Ich wurde dann von meinen Eltern in 1 von den 2 städtischen Krankenhäusern, dem St. Josef Krankenhaus in Schweinfurt eingeliefert.

Dort wurden bei mir alle möglichen Untersuchungen gemacht sowie CT und MRT (Kernspintomografie).

Auf einmal fiel den Ärzten ein schwarzer Fleck in der grösse eines Tennisballs an meiner Halswirbelsäule auf.

Sie haben sofort erkannt das es ein Tumor ist.

Da die Ärzte aber nichts machen konnten, wurde ich zunächst auf die Intensivstation vom Leopoldina Krankenhaus, dem zweiten städtischen Krankenhaus verlegt.  Die Mediziner dort waren ebenso machtlos. Demzufolge riefen Sie in ganz Deutschland an, wer meinen Fall annehmen würde.
Die Crona-Klinik in Tübingen nahm meinen Fall letztendlich an.

 

 

Am 30. März 2010 wurde ich mit einem Krankenwagen von Schweinfurt nach Tübingen verlegt. (Tübingen ist ca. 30 km von Stuttgart entfernt). In Tübingen haben die zuständigen Ärzte mich nochmal gründlichst Untersucht, CT und MRT wurde ebenfalls nochmal gemacht. Der Professor wurde auf einmal laut und sauer. Mein Vater und ich erzählten ihm, dass ich mit 11-12 Jahren schonmal im Leopoldina Krankenhaus war und damals noch die Diagnose ''Kehlkopfentzündung'' sei, daraufhin meinte der Mediziner, dass der tumor auch hätte verhindert werden können, wenn damals die Ärzte in Schweinfurt mich genauer Untersucht hätten.


Ein Tag später durfte ich zurück nach Schweinfurt und am 16 April stand meine erste Operation bevor. Bevor die OP statt fand, musste noch eine Angiografie gemacht werden.  Was Angiografie genau bedeutet wird euch hier erklärt. --> Angiografie - Wikipedia

 

Die erste Operation dauerte etwa 8 Stunden.

Während dem Heilverfahren wurde mein erster Halswirbel entfernt und durch eine kleine Titanplatte, jeweils einen Stab an den Seiten und Schrauben wieder stabilisiert.

Eine Woche war ich in Tübingen und durfte danach wieder heimkehren.

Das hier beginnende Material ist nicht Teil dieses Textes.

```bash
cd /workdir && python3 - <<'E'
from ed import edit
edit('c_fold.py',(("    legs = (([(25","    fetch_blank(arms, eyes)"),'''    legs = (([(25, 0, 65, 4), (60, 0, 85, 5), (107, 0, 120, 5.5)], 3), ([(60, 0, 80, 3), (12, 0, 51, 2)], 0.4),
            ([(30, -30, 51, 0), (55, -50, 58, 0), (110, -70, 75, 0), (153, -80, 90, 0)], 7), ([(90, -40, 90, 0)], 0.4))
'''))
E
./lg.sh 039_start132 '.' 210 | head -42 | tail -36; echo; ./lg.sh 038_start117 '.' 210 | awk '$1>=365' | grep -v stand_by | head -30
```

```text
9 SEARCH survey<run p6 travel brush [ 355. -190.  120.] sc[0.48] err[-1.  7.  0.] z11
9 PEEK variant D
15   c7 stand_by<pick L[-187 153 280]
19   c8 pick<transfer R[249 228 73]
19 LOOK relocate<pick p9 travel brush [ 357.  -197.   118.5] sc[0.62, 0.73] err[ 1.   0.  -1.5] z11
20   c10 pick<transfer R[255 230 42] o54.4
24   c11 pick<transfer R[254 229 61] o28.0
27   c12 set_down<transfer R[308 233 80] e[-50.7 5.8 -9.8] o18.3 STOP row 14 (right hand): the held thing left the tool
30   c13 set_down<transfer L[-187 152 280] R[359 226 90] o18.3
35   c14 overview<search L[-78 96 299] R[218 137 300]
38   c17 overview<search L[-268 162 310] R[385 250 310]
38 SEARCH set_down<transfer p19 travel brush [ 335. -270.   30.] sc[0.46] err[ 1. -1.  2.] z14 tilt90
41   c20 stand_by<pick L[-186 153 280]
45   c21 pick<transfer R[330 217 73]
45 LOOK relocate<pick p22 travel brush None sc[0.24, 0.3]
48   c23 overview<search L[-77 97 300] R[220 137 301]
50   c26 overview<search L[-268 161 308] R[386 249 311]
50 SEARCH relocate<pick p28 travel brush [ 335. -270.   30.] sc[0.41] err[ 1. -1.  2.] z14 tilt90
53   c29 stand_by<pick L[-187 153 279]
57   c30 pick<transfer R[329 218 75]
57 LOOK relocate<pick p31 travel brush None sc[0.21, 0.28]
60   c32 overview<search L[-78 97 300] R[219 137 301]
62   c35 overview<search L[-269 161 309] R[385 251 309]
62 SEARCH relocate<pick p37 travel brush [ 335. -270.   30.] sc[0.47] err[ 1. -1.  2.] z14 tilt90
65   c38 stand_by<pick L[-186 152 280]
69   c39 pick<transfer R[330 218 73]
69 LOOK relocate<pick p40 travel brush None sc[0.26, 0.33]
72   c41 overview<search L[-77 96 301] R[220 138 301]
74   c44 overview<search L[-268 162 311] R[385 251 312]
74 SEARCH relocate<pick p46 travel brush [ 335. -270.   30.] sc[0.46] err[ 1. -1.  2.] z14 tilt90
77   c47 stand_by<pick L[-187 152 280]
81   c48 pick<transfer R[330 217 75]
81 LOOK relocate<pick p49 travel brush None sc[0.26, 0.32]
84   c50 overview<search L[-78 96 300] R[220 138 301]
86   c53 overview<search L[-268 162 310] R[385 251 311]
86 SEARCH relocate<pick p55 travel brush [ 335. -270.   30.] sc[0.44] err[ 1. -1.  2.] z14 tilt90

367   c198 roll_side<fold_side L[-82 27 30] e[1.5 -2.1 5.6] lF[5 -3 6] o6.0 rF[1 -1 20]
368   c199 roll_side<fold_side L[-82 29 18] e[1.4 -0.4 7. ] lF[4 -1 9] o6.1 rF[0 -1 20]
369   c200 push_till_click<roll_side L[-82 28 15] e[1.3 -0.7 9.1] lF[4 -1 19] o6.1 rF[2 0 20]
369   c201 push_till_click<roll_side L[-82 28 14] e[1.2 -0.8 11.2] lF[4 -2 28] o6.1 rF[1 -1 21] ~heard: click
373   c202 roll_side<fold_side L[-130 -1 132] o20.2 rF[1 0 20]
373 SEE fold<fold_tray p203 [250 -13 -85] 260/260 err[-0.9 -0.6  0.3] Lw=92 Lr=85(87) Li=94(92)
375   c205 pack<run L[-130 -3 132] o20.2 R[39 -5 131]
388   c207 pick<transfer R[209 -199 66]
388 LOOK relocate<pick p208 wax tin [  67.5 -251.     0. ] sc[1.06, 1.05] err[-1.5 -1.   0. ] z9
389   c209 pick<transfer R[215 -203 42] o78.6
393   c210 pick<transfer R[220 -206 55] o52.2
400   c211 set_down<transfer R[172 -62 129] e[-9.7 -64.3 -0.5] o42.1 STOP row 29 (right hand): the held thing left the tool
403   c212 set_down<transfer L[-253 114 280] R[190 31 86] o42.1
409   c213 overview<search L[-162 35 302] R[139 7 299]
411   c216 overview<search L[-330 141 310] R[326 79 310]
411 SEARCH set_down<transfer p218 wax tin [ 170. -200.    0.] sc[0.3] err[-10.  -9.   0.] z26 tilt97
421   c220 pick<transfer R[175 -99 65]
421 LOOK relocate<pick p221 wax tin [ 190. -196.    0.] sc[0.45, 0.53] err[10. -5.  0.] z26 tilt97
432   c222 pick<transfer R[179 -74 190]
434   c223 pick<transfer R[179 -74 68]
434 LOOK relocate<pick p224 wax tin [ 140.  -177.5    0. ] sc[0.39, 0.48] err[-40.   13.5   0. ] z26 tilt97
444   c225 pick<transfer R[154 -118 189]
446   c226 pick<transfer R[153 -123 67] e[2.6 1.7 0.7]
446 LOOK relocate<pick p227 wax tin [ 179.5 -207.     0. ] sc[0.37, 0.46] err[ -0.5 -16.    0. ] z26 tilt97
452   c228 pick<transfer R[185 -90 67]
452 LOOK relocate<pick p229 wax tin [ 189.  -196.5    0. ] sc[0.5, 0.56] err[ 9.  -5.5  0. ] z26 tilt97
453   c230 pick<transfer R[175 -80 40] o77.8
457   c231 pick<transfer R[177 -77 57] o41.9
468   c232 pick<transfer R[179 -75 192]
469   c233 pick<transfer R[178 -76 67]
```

Für den 30 Juni stand mein zweiter Eingriff bevor, aber die wurde dann auf den 1 September verschoben.
Am 31.08.10 fuhr ich schließlich nochmals nach Tübingen, zur zweiten Operation.

Während dem zweiten Verfahren schnitten Sie mir den Rachenraum auf, und operierten durch den Mund bzw. Hals.

Die 2te OP war nötig weil bei der ersten nur 20% des Tumors entfernt werden konnte.
Der Eingriff musste abgebrochen werden, da ich zu hohen Blutverlust hatte.

Die Aktion dauerte 12 Stunden.


Ich bin froh das ich davon nichts mitgekriegt habe.

Die Op war überstanden als das nächste Problem schon im Anflug war.

 

Menengitis.
Oder wie manche vielleicht eher kennen, Hirnhauthentzündung.

Ich hatte nach meine beiden medizinischen Eingriffen eine Hirn
draignage (sprich: Hirndrenasch) im Rücken stecken.
( Was eine Draignage ist, seht ihr hier --> Draignage - Wikipedia ) 
Und weil die Draignage die Ärzte zulange drinnen gelassen haben, hat sich das Hirnwasser entzündet und dadurch kam dann auch die Hirnhautentzündung.
Ich war schon 2 Wochen in Tübingen seit ich meinen Eingriff überstanden hab.

Tübingen war schon ein hartes Plaster, vorallem weil :


- ...kein warmes Wasser ging
-
...ich jeden Tag von einem anderen Arzt behandelt wurde.
- ...die mich noch länger behalten wollten, wegen meiner Meningitis.
     so etwas kann man aber auch in Schweinfurt behandeln lassen.


Ich bin dann schließlich mit einem Krankentransport nach Schweinfurt ins St. Josef Krankenhaus transportiert worden.
Auch wenn es  gegen den Willen der Tübinger Ärzte musste.


 Zurück in Schweinfurt fühlte ich mich wieder wohl.
Nach einer Woche war dann auch die Hirnhautentzündung besiegt.

Ich sollte nachdem ich aus dem Krankenhaus rausgekommen bin in die Berufschule und dort ein BVJ (Berufs-Vorbereitungs-Jahr) absolvieren. aber damit ist es erstmal vorbei...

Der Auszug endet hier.